TWIN FALLS, Idaho (KMVT/KSVT) —There are a few times in your life that people will encourage you to look at the sun. Well, starting Wednesday, May 29 that’s exactly what the Centennial Observatory will be doing as they break out the solar viewing telescopes. Now, you may be wondering what makes a solar telescope different from a standard telescope. The College of Southern Idaho has three types of solar telescopes that are available to them. The first type is a model called a “folded refractor” it has the unique feature of being the only telescope that you don’t look directly through.

“Your normal telescope you’d think of having as having a lens in the front, a lens on the back. This one has both of those, but in between it has mirrors that allow it to kind of fold up,” Observatory Coordinator at the Centennial Observatory Chris Anderson said. Without the traditional lens to look through the image is instead projected onto a piece of paper set within the telescope and this makes it better for larger groups. “There was a company back East that made these specifically for classrooms and they’ve continued to make them ever since,” Mr. Anderson explained.

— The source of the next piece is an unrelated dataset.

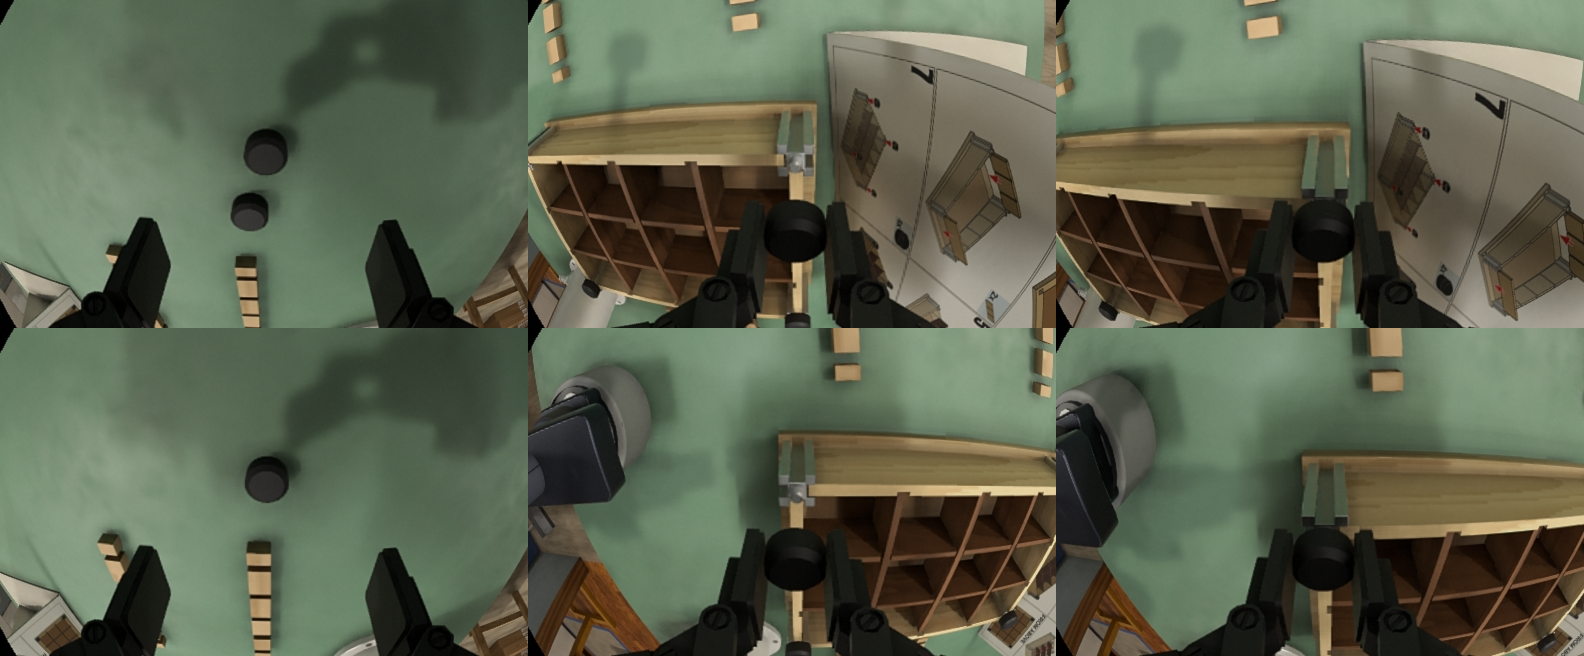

The second model they have available to them is a traditional telescope, but adjusted with a specialized filter that is added onto it making it possible to view both the sun and the stars when needed. “We have a white light solar filter in it right now and a white light filter just dims the sun way, way down and lets you see what’s going on, on the surface,” Mr. Anderson explained. As of right now, the sun has been fairly active, but the peak of our current solar cycle is expected to hit within the next year or two and a half years.

The third model that they have at their disposal is also the most advanced, it’s called a “Hydrogen Alpha Telescope”, and it blocks out all color except for a specific shade of red that is emitted from the sun called the “Chromosphere”.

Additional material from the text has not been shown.